Cada mercado tiene particularidades, especialmente en nomenclatura, procesos y prioridades. Expandirnos nos obligó a evolucionar el producto a una velocidad que no siempre fue cómoda.
Pero ha sido una presión buena.
Cada nuevo mercado nos ha obligado a distinguir qué partes del problema son locales y cuáles se repiten en toda Latinoamérica. Esa capacidad de adaptarnos sin perder de vista el problema común es parte de lo que nos permite seguir construyendo para una región fragmentada.
4. Elegí inversionistas que puedan mover la aguja: Caricaco Ventures
“Caricaco entró como inversionista en un momento importante. No solo como fuente de capital, sino como un aliado con presencia real en la región. Una de las conexiones que nos hicieron nos permitió avanzar mucho más rápido en la ejecución del ConTech Leaders Summit, abriéndonos puertas desde el inicio. Ese tipo de apoyo, traducido en conexiones específicas que mueven la aguja, importa especialmente cuando estás expandiéndote regionalmente.

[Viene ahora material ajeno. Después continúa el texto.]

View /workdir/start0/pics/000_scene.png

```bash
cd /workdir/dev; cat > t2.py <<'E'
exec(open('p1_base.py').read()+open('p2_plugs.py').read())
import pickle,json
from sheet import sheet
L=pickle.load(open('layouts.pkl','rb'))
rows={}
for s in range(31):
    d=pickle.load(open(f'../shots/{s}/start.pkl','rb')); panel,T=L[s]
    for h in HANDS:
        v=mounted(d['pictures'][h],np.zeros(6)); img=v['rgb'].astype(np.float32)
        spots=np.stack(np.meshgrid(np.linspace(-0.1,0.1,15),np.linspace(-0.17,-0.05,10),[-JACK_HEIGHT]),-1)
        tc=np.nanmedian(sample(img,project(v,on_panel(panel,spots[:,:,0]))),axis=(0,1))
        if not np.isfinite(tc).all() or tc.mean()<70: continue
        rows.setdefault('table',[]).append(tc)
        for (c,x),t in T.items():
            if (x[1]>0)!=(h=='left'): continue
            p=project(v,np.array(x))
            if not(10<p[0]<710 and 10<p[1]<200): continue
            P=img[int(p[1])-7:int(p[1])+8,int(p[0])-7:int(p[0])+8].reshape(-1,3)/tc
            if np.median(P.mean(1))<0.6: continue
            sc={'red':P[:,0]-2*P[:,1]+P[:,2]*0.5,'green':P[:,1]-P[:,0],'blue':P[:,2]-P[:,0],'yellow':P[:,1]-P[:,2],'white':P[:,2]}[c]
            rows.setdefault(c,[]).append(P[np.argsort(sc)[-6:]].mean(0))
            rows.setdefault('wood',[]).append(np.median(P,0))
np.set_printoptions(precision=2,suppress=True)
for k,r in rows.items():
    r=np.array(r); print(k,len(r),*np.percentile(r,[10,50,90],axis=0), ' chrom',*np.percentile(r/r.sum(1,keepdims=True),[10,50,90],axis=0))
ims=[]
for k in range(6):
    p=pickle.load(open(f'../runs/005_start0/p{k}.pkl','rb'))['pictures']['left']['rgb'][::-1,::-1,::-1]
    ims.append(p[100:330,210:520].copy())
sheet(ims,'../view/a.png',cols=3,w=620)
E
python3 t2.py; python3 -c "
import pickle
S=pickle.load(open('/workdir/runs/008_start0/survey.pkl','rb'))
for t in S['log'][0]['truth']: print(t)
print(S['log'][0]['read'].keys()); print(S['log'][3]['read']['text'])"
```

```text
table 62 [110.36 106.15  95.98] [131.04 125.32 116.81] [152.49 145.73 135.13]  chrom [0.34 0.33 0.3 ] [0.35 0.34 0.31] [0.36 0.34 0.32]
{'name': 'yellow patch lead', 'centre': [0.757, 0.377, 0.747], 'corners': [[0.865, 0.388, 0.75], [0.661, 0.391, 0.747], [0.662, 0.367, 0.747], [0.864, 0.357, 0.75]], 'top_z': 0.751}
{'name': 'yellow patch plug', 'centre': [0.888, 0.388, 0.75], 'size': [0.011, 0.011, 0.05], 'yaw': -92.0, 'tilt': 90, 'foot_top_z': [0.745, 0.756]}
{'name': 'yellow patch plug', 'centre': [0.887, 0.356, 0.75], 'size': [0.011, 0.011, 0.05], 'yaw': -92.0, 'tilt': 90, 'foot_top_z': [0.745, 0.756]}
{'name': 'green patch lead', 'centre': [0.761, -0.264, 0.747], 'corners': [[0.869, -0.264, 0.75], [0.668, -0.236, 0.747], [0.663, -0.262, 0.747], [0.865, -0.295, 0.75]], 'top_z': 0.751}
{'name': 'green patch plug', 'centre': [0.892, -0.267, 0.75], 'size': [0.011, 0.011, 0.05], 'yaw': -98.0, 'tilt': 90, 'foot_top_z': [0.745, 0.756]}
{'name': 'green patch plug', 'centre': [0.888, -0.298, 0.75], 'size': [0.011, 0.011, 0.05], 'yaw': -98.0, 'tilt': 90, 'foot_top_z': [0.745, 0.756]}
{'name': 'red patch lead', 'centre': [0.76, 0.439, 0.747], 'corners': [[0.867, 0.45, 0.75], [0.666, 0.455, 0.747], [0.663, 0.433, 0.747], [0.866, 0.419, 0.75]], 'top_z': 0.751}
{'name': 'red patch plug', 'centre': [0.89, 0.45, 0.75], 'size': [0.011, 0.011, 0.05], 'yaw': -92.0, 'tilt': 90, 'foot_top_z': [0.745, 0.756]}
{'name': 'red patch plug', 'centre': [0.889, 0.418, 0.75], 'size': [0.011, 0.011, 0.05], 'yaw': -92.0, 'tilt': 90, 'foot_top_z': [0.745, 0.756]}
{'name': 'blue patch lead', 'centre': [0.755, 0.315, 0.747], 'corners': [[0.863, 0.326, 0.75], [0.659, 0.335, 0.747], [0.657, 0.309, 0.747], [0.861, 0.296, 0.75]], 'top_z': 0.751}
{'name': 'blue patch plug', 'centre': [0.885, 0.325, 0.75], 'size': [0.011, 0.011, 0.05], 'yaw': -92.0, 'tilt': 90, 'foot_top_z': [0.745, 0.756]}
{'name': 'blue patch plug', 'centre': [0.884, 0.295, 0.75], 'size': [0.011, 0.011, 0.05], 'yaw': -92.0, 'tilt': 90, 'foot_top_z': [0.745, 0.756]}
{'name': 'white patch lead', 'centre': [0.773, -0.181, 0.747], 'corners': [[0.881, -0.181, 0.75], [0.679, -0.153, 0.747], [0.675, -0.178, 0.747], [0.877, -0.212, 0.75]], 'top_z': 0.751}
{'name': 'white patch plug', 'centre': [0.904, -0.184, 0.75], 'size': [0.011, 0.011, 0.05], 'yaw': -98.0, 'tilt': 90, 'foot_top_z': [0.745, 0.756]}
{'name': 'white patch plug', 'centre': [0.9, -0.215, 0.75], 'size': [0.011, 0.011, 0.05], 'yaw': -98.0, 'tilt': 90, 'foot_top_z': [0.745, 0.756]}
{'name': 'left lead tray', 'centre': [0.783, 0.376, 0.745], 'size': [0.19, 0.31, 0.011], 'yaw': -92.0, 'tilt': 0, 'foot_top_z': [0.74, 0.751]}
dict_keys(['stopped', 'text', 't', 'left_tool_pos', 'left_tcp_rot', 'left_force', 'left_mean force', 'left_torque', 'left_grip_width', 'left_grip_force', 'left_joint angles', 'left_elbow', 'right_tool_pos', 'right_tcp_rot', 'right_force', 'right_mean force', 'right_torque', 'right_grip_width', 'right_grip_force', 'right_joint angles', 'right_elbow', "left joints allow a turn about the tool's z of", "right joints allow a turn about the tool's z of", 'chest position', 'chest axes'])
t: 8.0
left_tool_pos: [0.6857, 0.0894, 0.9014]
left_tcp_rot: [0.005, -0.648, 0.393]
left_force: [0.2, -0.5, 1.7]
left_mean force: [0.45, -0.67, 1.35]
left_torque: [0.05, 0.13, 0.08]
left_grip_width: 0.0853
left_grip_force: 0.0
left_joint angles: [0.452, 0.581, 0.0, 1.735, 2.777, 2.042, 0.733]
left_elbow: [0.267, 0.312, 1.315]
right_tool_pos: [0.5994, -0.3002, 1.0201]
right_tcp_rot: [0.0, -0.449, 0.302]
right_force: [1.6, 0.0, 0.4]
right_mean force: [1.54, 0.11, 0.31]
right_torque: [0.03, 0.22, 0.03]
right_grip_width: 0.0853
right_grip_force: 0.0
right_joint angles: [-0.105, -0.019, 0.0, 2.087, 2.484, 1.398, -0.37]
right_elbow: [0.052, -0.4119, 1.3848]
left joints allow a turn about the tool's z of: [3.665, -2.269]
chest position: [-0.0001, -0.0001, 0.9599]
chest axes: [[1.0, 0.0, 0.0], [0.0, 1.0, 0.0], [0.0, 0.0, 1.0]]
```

También valoramos mucho el seguimiento mensual. Cuando estás en el día a día resolviendo producto, equipo y mercado al mismo tiempo, tener un espacio estructurado para articular lo que está pasando tiene más valor del que parece. No porque alguien te dé las respuestas, sino porque te obliga a comunicar lo que está pasando. Muchas veces, solo con eso aparece claridad.”
5. Diseñá para escalar desde el primer mercado.
Costa Rica fue el lugar para probar el problema, no el límite de la oportunidad.
Hoy tenemos clientes en 12 países y todavía vemos un mercado enorme por delante. Las constructoras latinoamericanas forman una industria masiva y fragmentada que aún no tiene una solución dominante.
Además, algo está cambiando. Cada vez hay más empresas buscando activamente tecnología para ordenar su operación. El problema ya no es únicamente convencer a la industria de que necesita digitalizarse. Es estar bien posicionados cuando decide hacerlo.
Para los founders construyendo desde la región, ese ha sido uno de nuestros mayores aprendizajes: el tamaño del ecosistema desde el que empezás no define el tamaño de la oportunidad que podés construir.
Resolver un problema real, para un cliente real, desde acá, siempre tiene posibilidades.